Face decomposition of the Tits cone: every $x \in U$ is either zero or lies in the $W$-translate of a proper Tits face $F_I$.

theorem TitsCone.pairing_e {B : Type u_1} [DecidableEq B] [Fintype B] (s : B) (x : B → ℝ) : pairing (CoxeterGroup.e s) x = x s

Evaluation at the standard basis vector $e_s$: $\langle e_s, x\rangle = x_s$.

theorem TitsCone.sigmaWord_singleton {B : Type u_1} [DecidableEq B] [Fintype B] (M : CoxeterMatrix B) [RootSystemData M] (s : B) (α : B → ℝ) : sigmaWord M [s] α = CoxeterGroup.sigma M s α

Singleton word: $\sigma_{[s]} = \sigma_s$.

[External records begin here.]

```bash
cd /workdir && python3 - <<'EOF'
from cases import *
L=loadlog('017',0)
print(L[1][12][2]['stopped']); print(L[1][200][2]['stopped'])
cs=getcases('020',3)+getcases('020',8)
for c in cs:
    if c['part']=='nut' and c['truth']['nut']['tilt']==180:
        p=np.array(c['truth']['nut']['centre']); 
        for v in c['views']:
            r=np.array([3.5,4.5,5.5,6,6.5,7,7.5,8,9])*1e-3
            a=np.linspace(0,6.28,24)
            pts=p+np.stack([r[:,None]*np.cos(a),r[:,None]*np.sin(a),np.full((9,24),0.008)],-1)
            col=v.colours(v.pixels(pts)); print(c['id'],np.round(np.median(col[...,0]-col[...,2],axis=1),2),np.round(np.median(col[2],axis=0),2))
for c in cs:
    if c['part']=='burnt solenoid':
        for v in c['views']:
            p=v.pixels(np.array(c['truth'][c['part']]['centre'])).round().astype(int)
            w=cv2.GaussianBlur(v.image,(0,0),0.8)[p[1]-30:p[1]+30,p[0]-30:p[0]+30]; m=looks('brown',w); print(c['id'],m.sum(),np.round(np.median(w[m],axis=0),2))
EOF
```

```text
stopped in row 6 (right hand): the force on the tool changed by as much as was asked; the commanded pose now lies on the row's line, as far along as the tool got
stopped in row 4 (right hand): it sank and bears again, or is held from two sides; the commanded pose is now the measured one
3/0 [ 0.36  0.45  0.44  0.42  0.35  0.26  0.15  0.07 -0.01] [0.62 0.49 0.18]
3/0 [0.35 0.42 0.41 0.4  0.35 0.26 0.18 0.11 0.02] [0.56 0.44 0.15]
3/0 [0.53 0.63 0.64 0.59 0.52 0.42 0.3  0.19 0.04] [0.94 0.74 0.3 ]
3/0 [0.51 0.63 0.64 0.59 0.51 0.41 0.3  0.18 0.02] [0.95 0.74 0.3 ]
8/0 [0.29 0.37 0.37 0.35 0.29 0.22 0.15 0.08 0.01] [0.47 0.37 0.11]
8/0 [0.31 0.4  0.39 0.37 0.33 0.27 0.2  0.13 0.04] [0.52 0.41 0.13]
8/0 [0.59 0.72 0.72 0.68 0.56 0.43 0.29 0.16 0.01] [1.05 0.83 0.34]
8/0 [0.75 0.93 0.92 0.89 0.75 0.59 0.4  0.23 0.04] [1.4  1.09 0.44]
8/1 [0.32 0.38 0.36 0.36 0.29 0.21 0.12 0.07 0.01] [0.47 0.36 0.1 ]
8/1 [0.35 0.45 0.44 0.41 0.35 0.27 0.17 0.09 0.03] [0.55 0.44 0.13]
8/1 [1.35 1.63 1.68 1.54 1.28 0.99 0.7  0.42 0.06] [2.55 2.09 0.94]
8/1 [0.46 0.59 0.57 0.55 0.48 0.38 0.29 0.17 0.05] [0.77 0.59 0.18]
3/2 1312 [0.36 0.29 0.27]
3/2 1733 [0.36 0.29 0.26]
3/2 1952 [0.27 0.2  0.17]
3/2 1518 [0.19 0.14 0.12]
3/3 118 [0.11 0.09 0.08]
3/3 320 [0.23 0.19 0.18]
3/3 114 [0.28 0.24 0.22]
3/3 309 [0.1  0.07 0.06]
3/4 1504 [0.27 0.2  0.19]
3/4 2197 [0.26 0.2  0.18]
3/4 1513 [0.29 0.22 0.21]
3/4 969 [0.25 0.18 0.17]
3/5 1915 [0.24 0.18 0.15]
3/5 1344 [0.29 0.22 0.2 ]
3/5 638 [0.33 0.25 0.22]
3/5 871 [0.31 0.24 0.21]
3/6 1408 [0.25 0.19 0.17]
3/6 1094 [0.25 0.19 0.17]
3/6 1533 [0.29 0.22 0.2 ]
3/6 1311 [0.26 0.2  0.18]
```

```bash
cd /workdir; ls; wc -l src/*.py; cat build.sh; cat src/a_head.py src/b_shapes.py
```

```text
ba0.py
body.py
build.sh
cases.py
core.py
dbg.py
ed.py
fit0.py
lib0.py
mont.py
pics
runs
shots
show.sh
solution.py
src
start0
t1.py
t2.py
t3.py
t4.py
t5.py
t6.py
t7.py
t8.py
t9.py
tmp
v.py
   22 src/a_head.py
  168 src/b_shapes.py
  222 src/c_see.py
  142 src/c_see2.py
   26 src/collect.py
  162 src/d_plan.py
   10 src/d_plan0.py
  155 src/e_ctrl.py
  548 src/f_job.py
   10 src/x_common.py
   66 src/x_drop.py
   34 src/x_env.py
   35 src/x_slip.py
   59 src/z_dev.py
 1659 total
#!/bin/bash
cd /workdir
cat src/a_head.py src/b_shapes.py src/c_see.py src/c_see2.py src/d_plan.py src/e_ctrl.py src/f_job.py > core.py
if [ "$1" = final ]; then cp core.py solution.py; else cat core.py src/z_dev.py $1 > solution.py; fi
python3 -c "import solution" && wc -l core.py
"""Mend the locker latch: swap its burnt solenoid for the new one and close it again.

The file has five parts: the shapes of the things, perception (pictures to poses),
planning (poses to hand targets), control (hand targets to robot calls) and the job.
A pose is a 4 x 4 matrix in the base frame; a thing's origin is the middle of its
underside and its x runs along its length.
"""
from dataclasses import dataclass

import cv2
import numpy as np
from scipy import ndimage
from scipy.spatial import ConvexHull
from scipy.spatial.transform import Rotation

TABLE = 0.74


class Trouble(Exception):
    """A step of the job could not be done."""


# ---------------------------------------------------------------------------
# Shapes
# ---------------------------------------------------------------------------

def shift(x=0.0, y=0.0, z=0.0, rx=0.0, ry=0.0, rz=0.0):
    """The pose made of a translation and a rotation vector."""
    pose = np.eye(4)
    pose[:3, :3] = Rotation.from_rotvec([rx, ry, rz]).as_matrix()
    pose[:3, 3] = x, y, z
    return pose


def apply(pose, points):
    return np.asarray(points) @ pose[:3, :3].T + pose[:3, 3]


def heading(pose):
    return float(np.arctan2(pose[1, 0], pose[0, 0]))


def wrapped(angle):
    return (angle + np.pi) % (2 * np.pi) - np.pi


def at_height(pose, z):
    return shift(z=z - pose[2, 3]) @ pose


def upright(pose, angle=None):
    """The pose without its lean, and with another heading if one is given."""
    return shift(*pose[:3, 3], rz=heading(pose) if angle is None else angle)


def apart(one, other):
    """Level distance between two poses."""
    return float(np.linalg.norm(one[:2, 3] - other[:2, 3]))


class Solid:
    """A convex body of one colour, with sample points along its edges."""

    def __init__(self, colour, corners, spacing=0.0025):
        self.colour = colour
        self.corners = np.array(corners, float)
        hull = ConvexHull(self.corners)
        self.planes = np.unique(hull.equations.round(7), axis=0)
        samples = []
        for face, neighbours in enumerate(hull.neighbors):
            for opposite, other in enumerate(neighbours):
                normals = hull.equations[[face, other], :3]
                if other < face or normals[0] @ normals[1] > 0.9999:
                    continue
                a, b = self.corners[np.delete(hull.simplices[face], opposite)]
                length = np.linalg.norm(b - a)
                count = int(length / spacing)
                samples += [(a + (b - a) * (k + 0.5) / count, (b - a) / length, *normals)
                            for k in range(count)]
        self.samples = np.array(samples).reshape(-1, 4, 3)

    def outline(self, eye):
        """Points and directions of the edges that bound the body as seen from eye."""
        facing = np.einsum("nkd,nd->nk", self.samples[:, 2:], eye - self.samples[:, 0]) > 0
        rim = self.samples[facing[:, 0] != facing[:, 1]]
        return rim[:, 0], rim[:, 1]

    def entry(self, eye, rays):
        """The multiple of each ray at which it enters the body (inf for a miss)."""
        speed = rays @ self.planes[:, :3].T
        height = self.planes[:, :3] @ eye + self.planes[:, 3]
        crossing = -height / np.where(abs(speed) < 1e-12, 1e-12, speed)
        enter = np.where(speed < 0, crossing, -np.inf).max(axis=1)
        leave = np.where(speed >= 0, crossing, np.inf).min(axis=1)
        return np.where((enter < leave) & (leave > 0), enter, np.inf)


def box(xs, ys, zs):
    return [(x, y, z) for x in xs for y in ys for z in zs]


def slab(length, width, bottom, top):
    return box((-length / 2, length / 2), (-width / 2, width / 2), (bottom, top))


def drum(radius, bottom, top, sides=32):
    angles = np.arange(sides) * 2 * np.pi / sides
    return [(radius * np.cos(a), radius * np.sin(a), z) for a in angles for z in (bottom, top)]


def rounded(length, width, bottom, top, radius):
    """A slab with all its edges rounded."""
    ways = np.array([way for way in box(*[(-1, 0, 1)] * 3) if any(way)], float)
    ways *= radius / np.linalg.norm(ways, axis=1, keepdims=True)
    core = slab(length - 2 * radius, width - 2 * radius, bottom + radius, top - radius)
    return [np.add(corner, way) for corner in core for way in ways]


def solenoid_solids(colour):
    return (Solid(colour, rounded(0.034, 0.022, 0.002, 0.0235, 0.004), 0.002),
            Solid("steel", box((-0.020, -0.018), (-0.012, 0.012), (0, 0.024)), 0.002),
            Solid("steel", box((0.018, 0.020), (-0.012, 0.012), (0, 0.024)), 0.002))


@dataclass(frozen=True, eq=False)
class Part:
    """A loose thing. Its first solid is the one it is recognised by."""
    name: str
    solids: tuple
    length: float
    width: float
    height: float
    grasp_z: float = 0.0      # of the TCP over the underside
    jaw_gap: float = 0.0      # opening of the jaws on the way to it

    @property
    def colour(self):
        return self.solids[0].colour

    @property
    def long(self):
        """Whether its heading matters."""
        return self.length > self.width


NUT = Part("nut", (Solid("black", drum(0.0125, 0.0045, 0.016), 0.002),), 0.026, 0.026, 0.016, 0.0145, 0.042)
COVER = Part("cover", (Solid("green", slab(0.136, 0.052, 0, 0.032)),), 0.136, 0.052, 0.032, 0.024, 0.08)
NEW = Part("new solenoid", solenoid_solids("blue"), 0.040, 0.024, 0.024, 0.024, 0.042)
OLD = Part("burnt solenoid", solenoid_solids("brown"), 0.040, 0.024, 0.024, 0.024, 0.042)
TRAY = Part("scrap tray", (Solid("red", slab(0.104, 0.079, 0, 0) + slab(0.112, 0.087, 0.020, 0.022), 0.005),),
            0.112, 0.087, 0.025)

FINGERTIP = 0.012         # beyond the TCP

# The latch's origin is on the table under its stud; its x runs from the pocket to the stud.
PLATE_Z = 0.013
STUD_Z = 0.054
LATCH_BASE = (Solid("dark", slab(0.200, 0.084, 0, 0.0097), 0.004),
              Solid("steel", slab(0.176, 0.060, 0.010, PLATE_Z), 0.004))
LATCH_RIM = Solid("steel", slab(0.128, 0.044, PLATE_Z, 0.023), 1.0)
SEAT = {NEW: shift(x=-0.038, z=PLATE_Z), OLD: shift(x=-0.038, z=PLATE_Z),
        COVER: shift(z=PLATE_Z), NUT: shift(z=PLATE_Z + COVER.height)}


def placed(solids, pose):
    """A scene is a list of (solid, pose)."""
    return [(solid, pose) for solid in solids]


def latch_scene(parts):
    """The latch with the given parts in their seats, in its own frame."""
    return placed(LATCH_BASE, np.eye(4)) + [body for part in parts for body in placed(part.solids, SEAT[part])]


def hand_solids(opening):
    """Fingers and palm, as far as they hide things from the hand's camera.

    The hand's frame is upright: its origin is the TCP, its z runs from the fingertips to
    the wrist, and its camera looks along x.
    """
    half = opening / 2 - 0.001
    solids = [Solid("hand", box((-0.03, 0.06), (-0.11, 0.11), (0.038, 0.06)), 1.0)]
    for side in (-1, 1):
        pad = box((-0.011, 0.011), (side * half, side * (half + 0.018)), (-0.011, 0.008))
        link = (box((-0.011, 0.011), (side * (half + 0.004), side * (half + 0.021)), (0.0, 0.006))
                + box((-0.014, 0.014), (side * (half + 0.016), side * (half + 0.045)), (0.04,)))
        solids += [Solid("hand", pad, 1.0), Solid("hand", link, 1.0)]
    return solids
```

theorem TitsCone.pairing_neg {B : Type u_1} [DecidableEq B] [Fintype B] (α x : B → ℝ) : pairing (fun (t : B) => -α t) x = -pairing α x

Negation in the first argument: $\langle-\alpha, x\rangle = -\langle\alpha, x\rangle$.

theorem TitsCone.pairing_e_dualSigma {B : Type u_1} [DecidableEq B] [Fintype B] (M : CoxeterMatrix B) [RootSystemData M] (s : B) (y : B → ℝ) : pairing (CoxeterGroup.e s) (dualSigma M s y) = -y s

Sign-flip identity: $\langle e_s, \sigma^\vee_s y\rangle = -y_s$.

theorem TitsCone.e_mem_nonposRoots_of_neg {B : Type u_1} [DecidableEq B] [Fintype B] (M : CoxeterMatrix B) [RootSystemData M] [RootSystemData M] (s : B) (y : B → ℝ) (hs : y s < 0) (he_mem : CoxeterGroup.e s ∈ RootSystemData.Φpos M) : CoxeterGroup.e s ∈ nonposRoots (RootSystemData.Φpos M) y

If $y_s < 0$ and $e_s \in \Phi^+$, then $e_s$ belongs to the set of positive roots with nonpositive pairing at $y$.

theorem TitsCone.e_not_in_sigmaWord_image {B : Type u_1} [DecidableEq B] [Fintype B] (M : CoxeterMatrix B) [RootSystemData M] [RootSystemData M] (s : B) (y : B → ℝ) (hs : y s < 0) : CoxeterGroup.e s ∉ sigmaWord M [s] '' nonposRoots (RootSystemData.Φpos M) (dualSigma M s y)

The simple root $e_s$ is not in the image of $\sigma_s$ on the nonposRoots of $\sigma^\vee_s y$, used to obtain a strict cardinality drop in the induction.

theorem TitsCone.nuFinite_mem_titsCone {B : Type u_1} [DecidableEq B] [Fintype B] (M : CoxeterMatrix B) [RootSystemData M] (x : B → ℝ) (_hx : x ≠ 0) (hnu : nuFiniteAt (RootSystemData.Φpos M) x) : x ∈ titsConeSet M

Converse direction of the Tits cone characterisation: any $x \neq 0$ satisfying nu-finiteness lies in $U$. The proof inducts on the cardinality of the nonposRoots set, using a simple reflection at a negative coordinate to strictly shrink it.

theorem TitsCone.titsCone_eq_zero_union_nuFinite {B : Type u_1} [DecidableEq B] [Fintype B] (M : CoxeterMatrix B) [RootSystemData M] : titsConeSet M = {x : B → ℝ | x = 0} ∪ {x : B → ℝ | nuFiniteAt (RootSystemData.Φpos M) x}

Main characterisation of the Tits cone: $U = \{0\} \cup \{x : \text{nu-finite at } x\}$. A point lies in $U$ iff it is zero or only finitely many positive roots are nonpositive on it.